Betreuung und Bejagung einer Gamswildpopulation im Achental – Erfolge der letzten 45 Jahre
Vortrag von Pepi Stock, Wildmeister/FUST-Tirol
auf dem Symposium des Bayerischen Jagdverbandes: „Die Zukunft des Gamswildes in den Alpen“
am 3. Juli 2015 in Lenggries/Obb.
Ausgangslage
Auch die arteigene soziale Organisation unter den Böcken und in den Rudeln von weiblichen und jungen Tieren war durch das einseitige Geschlechterverhältnis, den Mangel an reifen Böcken und den Überhang an Jungwild in den sehr großen Rudeln gestört.
Die Folgen dieser Bejagung zeigten sich aus soziobiologischer Sicht in einem nicht nachhaltigen, unpassenden Altersklassenaufbau, in einem unnatürlichen Geschlechterverhältnis und in einem gestörten, nicht artgerechten Sozialverhalten mit hohen Energieverlusten unter den Böcken. Aus wildökologischer Sicht war die Situation gekennzeichnet durch überhöhte Gamsbestände in übergroßen Rudeln, die sich schlecht verteilten. Das führte zu geschwächter Kondition, erhöhter Seuchenanfälligkeit und hohen Fallwildraten, insgesamt zu instabilen, stark schwankenden Beständen. Es wurde erkannt, dass eine vorausschauende art- und umweltgerechte Bejagung des Gamswildes besonders wichtig ist.
Gamswild im FUST-Projekt
Die Familie Underberg, die damals Reviere im Achental gepachtet hatte, entschloss sich, mittels wissenschaftlicher Begleitung mehr über das Populationsgeschehen des Gamswildes zu erfahren. Das FUST-Projekt Achenkirch wurde gegründet. Als Leiter wurde der weltweit anerkannte tschechische Wildbiologe Dr. Antony B. Bubenik engagiert.

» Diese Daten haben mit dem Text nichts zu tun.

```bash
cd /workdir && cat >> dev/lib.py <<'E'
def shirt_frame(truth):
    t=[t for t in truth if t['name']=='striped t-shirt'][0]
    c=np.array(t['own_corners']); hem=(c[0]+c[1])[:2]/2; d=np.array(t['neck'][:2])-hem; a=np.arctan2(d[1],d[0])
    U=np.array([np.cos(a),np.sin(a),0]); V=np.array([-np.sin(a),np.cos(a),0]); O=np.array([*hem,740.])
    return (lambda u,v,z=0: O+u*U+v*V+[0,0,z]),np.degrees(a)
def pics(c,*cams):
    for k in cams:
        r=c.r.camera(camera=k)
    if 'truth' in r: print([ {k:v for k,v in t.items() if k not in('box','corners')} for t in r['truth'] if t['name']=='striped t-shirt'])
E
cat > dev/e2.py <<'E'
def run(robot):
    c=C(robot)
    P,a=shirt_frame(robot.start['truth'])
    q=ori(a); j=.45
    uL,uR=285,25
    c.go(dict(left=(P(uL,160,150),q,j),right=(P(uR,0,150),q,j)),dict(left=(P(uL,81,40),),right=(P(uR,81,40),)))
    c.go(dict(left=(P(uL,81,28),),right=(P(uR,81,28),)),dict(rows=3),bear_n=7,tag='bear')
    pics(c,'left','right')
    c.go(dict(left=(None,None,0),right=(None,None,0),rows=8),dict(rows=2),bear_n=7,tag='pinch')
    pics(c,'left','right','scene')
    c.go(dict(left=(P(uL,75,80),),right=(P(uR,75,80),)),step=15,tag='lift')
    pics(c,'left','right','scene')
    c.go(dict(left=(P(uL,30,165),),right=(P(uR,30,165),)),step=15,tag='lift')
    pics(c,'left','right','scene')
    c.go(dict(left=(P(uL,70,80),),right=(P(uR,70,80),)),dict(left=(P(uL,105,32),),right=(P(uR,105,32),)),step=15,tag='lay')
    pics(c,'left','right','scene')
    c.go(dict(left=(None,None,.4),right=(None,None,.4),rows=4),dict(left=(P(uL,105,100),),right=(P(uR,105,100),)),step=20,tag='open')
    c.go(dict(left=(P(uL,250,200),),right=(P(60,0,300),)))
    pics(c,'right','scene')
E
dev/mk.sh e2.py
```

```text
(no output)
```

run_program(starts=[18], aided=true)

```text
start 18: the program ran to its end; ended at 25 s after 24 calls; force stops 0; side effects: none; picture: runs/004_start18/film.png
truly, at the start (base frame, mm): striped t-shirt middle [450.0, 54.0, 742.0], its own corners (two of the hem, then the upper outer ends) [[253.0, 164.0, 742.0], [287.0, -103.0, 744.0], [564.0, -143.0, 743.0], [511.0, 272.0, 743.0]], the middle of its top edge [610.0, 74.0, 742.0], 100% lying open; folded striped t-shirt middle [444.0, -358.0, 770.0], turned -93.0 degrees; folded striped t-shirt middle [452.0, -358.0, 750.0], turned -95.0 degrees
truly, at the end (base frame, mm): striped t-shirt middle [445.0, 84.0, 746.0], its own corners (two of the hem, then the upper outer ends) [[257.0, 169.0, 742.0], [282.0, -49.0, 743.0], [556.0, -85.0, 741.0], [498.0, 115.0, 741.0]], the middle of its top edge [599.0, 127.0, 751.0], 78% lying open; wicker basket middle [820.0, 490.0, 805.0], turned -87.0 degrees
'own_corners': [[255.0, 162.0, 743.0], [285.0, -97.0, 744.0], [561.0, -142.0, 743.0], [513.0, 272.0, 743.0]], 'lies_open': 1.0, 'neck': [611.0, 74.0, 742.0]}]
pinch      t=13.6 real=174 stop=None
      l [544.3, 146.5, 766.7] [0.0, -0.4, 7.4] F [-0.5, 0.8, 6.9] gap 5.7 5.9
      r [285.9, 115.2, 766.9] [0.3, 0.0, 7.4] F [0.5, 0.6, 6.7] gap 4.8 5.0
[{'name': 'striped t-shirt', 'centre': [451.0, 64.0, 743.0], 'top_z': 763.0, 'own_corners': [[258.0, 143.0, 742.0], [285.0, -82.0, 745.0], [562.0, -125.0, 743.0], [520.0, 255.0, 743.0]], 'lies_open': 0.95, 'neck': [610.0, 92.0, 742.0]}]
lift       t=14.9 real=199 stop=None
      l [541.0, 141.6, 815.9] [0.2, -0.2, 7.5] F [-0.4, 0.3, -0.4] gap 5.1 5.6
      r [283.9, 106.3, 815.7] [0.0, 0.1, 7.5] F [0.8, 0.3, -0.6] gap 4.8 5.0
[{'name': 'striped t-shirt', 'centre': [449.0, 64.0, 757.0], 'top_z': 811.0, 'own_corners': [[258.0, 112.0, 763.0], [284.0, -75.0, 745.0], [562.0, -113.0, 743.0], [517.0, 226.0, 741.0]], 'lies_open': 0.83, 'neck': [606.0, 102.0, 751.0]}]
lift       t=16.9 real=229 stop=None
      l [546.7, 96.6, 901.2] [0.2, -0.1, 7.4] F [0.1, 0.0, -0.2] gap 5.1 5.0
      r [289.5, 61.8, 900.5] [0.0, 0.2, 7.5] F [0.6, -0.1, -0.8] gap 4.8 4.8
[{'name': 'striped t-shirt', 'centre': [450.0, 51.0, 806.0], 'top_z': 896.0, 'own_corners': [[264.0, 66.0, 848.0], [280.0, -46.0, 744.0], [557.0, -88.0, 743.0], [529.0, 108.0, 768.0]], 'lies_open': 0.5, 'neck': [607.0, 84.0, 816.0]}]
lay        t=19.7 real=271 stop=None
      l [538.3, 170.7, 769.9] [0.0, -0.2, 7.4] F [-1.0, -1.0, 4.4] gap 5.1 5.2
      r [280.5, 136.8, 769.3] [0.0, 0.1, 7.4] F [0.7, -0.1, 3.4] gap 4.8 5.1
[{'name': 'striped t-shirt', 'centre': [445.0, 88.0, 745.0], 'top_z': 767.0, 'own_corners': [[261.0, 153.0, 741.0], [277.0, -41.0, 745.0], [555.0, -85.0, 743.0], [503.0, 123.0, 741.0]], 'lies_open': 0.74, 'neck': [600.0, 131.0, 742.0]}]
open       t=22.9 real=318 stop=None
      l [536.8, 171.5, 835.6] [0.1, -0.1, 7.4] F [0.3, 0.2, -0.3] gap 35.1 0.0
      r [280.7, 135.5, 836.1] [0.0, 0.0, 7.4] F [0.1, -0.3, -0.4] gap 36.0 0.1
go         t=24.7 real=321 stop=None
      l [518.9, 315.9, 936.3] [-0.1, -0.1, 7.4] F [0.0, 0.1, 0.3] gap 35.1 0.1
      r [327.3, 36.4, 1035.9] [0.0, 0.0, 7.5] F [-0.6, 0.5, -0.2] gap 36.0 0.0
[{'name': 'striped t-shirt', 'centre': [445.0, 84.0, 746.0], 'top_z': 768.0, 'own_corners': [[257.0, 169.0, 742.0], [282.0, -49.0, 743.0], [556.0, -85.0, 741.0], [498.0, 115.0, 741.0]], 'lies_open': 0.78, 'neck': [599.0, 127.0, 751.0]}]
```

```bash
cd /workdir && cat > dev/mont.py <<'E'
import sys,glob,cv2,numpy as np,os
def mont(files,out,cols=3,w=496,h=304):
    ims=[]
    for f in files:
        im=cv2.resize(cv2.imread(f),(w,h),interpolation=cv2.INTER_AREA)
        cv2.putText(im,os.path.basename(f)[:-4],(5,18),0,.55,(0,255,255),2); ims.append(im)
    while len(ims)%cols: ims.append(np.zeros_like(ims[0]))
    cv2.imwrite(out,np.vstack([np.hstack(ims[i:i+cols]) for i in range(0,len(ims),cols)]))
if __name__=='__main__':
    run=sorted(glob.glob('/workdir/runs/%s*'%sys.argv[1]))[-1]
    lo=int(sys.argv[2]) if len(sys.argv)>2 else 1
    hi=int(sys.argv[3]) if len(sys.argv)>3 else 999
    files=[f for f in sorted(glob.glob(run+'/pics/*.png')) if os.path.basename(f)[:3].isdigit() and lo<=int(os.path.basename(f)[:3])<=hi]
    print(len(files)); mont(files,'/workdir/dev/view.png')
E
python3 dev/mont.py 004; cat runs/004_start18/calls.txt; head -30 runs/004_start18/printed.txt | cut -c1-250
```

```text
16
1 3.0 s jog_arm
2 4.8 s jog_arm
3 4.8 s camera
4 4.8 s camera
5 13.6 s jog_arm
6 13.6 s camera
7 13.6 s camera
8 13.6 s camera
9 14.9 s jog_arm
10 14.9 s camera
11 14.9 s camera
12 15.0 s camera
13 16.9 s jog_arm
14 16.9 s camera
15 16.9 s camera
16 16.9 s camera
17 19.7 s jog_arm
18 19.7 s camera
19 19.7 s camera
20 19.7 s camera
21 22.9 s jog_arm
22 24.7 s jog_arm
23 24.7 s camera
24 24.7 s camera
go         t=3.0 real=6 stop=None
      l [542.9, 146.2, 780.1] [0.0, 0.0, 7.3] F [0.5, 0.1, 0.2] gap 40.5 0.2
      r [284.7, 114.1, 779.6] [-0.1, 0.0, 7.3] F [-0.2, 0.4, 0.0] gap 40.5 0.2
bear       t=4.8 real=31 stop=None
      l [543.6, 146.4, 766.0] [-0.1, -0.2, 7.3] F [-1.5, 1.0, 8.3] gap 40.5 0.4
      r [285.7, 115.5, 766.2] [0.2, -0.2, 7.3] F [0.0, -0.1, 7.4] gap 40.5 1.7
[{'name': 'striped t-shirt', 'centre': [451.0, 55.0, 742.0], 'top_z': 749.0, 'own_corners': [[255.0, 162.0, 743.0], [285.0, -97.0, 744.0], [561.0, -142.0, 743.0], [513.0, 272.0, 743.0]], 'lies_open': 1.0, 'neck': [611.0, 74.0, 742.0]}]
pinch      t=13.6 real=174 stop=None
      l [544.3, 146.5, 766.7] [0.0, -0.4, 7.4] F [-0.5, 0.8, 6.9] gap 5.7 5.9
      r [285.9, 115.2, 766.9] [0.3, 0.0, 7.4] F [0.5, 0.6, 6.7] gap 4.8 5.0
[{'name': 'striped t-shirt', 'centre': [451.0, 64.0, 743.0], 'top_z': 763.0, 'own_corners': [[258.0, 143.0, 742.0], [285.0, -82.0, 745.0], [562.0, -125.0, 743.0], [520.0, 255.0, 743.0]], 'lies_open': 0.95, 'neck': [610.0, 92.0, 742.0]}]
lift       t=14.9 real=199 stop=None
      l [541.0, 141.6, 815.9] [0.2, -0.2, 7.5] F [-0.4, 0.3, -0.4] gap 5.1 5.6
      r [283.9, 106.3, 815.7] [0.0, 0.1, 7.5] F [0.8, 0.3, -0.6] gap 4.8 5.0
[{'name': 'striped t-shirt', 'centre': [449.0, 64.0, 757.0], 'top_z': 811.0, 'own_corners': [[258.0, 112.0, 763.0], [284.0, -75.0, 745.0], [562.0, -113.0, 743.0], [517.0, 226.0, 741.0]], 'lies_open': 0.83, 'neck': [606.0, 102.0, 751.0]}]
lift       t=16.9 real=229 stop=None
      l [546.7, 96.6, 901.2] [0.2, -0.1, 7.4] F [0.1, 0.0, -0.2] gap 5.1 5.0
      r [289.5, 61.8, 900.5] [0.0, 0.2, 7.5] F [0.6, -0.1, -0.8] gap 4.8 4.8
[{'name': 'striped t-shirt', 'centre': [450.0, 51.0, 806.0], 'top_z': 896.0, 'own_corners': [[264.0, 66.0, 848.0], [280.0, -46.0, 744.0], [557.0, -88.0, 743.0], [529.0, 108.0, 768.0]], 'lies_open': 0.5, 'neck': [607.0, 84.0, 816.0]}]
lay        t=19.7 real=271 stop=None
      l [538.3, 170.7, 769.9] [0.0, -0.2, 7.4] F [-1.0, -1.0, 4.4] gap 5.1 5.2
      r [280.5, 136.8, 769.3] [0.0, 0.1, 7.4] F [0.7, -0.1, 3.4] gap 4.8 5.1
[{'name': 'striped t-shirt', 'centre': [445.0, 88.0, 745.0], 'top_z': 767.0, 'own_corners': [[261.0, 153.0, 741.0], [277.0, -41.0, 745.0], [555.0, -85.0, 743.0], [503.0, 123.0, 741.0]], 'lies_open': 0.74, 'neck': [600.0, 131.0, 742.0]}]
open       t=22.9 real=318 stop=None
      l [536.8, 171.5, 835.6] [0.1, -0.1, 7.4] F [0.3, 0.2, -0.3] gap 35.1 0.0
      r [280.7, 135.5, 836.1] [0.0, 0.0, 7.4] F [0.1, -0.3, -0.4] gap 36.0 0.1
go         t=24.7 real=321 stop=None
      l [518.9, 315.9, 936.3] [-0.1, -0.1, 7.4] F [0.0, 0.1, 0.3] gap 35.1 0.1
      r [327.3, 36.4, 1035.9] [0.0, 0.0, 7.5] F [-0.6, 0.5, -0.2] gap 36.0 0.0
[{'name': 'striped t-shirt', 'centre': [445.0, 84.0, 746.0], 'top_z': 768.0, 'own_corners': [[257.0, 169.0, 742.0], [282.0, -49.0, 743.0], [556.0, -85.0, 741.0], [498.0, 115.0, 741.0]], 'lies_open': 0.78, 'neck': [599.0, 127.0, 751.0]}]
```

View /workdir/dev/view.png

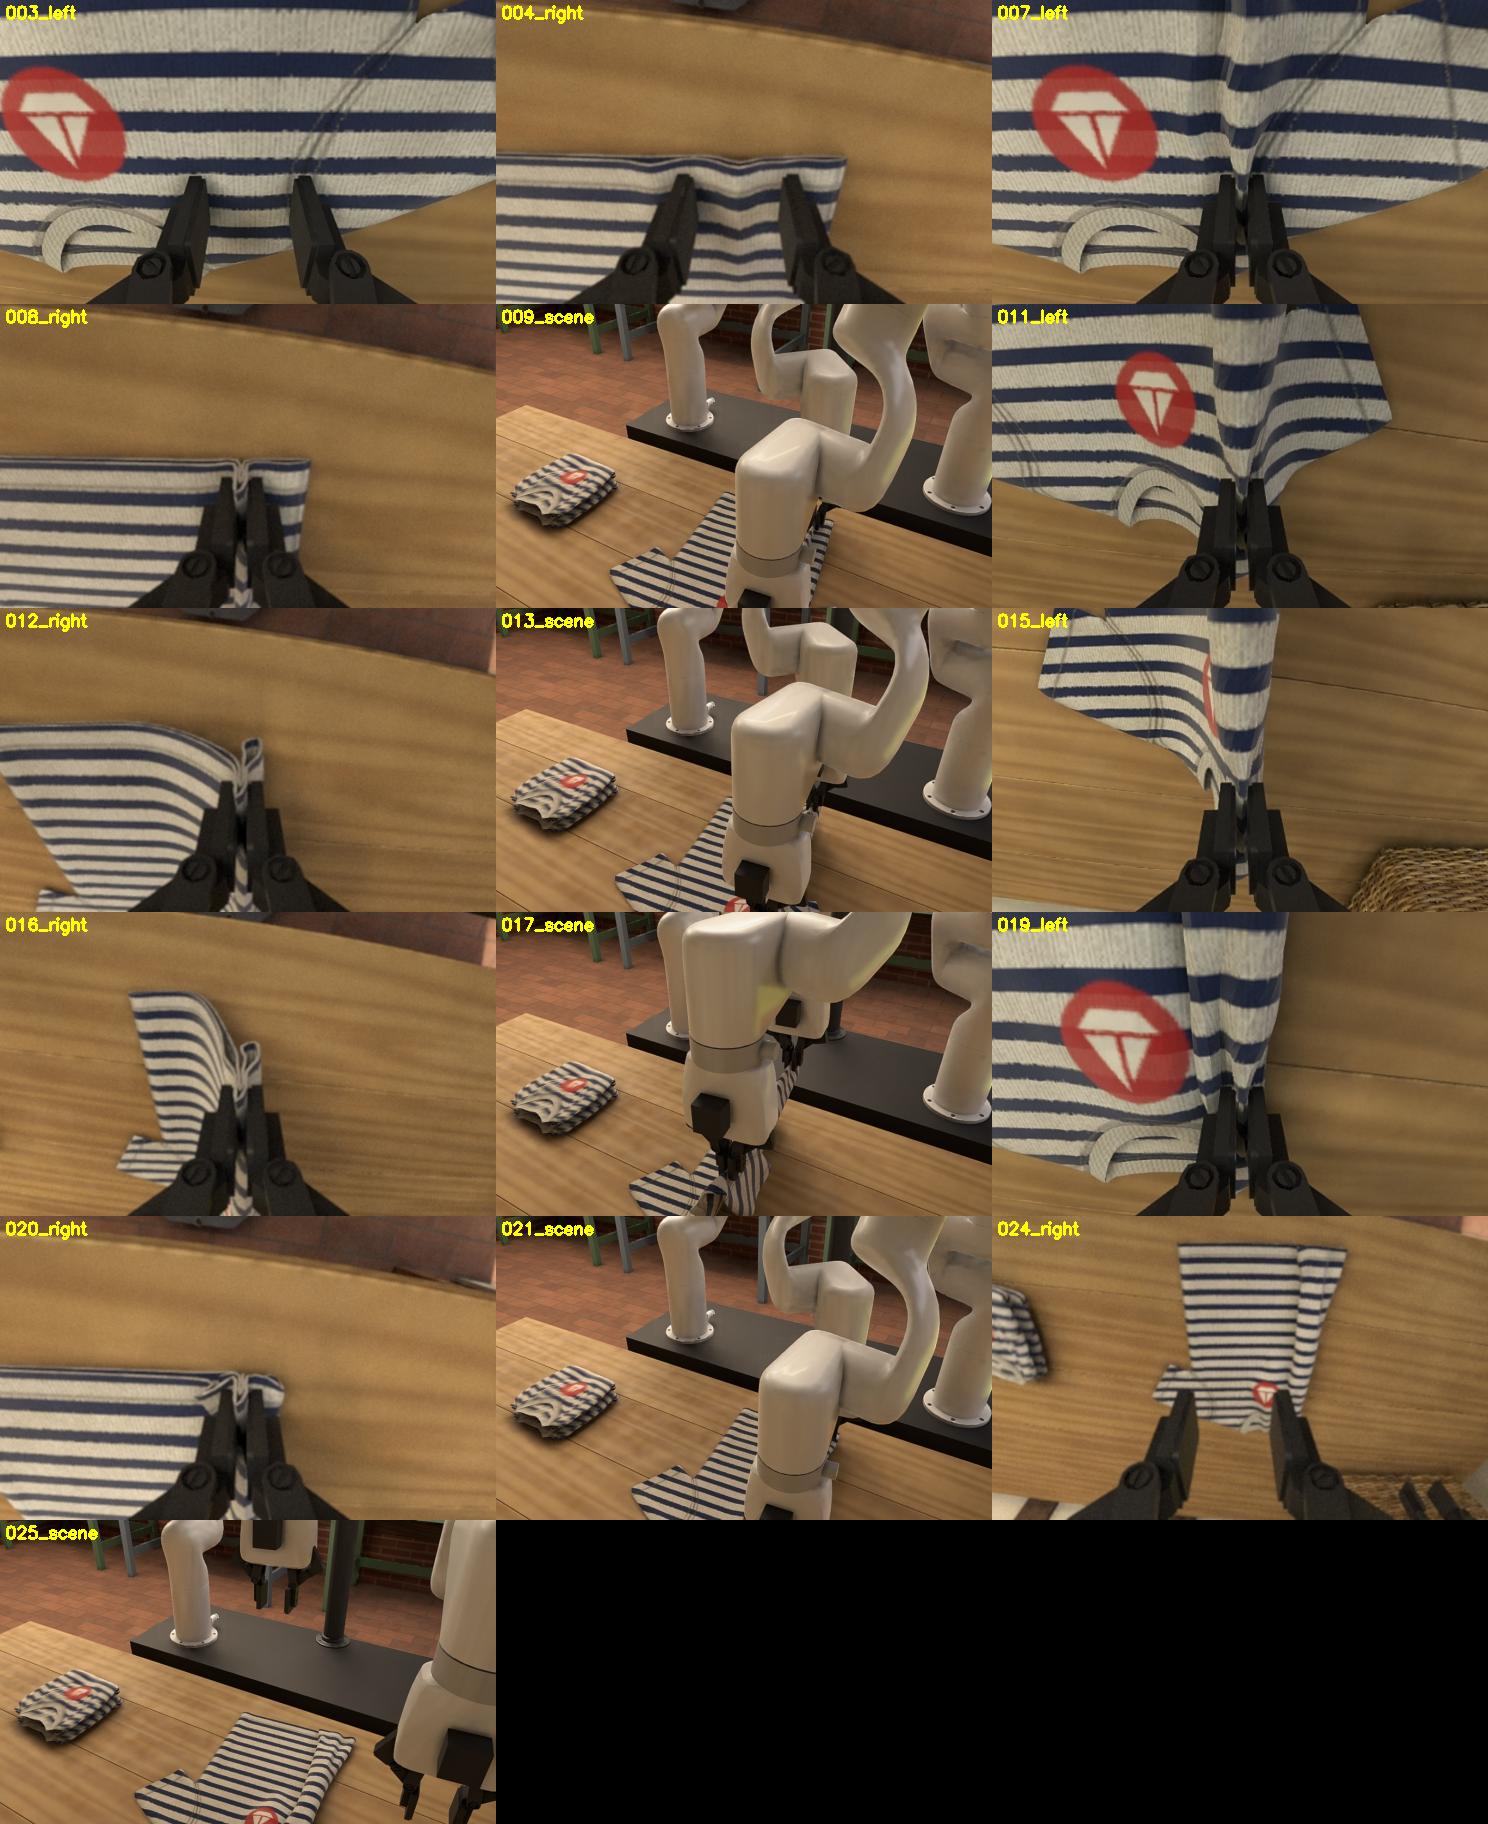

Als erste Maßnahme wurde eine Zählung der Gamsbestände im Karwendel durchgeführt, um einen Ist-Zustand zu ermitteln. Ohne genaue Planungsgrundlage kann keine zielführende Abschussplanung durchgeführt werden. Es zeigte sich, dass die Altersstruktur und das Geschlechterverhältnis gestört waren, auch der Konditionszustand der Bestände war nicht zufriedenstellend.
Weiter wurden Untersuchungen an Ovarien und Hoden der Gämsen durchgeführt, um die soziale Reife bzw. die Seniorenabgrenzung zu bestätigen.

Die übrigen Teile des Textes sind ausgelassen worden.